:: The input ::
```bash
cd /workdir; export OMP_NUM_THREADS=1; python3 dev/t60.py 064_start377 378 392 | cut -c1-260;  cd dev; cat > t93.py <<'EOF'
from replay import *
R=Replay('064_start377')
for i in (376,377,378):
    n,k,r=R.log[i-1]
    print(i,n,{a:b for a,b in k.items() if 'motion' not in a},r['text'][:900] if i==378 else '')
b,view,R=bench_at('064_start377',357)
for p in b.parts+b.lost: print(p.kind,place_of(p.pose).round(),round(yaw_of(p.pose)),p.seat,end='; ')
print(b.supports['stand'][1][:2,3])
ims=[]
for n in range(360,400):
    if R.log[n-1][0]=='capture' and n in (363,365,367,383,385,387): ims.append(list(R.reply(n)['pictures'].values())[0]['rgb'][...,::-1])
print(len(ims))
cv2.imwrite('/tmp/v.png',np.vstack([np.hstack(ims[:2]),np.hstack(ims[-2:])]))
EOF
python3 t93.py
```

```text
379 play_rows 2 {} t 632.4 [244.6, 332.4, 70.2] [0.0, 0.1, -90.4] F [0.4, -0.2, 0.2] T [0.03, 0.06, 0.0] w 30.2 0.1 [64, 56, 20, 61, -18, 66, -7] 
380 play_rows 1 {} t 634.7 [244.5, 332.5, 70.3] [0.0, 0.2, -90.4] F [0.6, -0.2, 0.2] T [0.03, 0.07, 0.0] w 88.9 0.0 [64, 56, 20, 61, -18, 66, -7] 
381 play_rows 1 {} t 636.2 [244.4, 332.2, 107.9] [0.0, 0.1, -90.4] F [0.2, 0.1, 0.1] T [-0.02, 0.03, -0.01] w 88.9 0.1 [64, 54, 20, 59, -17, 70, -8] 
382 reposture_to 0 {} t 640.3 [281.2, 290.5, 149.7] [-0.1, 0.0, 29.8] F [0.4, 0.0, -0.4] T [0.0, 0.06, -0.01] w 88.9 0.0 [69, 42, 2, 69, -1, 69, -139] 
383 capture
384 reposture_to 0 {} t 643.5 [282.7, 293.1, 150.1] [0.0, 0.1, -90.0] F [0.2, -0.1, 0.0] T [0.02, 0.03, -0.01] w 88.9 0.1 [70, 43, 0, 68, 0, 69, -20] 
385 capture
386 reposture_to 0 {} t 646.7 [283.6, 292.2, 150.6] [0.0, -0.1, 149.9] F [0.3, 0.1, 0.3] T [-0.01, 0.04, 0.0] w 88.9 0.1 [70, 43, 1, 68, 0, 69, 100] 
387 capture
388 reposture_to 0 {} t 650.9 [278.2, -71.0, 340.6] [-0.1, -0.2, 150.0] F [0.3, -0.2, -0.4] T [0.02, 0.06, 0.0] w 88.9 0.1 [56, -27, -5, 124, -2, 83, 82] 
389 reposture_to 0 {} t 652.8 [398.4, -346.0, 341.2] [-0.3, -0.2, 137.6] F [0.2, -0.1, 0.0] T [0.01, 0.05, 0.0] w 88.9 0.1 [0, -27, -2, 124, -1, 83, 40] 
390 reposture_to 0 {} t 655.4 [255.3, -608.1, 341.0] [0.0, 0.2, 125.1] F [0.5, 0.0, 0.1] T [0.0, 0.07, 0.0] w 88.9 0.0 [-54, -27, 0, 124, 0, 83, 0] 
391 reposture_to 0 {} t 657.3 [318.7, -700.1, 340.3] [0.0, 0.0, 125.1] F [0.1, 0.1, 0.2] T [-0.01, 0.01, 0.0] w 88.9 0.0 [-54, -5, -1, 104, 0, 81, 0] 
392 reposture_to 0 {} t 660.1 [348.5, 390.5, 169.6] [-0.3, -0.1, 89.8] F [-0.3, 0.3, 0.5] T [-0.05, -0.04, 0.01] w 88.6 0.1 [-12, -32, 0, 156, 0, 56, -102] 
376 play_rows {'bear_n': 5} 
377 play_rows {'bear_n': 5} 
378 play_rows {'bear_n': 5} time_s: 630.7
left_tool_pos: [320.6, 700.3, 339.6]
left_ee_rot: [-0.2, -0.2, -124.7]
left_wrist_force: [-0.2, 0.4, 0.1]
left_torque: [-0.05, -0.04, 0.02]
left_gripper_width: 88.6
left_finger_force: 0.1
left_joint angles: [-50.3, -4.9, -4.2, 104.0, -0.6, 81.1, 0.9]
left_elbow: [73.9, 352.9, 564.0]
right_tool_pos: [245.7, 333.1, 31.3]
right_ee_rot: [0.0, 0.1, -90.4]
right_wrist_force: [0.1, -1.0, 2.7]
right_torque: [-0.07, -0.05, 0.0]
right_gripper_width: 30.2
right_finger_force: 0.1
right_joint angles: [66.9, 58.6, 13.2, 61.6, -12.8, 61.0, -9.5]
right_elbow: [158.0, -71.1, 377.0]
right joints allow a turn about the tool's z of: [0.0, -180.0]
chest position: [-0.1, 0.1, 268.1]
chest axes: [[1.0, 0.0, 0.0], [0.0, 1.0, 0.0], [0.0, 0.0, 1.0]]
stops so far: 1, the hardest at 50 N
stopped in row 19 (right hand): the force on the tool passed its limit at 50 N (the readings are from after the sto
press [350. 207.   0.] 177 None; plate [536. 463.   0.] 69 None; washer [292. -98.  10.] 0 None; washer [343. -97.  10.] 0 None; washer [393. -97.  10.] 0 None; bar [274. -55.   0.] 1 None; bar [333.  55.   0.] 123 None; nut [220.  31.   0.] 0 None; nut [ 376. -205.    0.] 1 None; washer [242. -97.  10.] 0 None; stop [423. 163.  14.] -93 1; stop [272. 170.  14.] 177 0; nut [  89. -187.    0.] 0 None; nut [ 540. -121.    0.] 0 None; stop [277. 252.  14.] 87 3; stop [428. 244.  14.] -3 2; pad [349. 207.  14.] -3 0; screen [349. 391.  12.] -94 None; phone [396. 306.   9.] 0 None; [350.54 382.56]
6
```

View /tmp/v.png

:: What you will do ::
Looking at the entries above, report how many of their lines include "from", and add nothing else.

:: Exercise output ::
2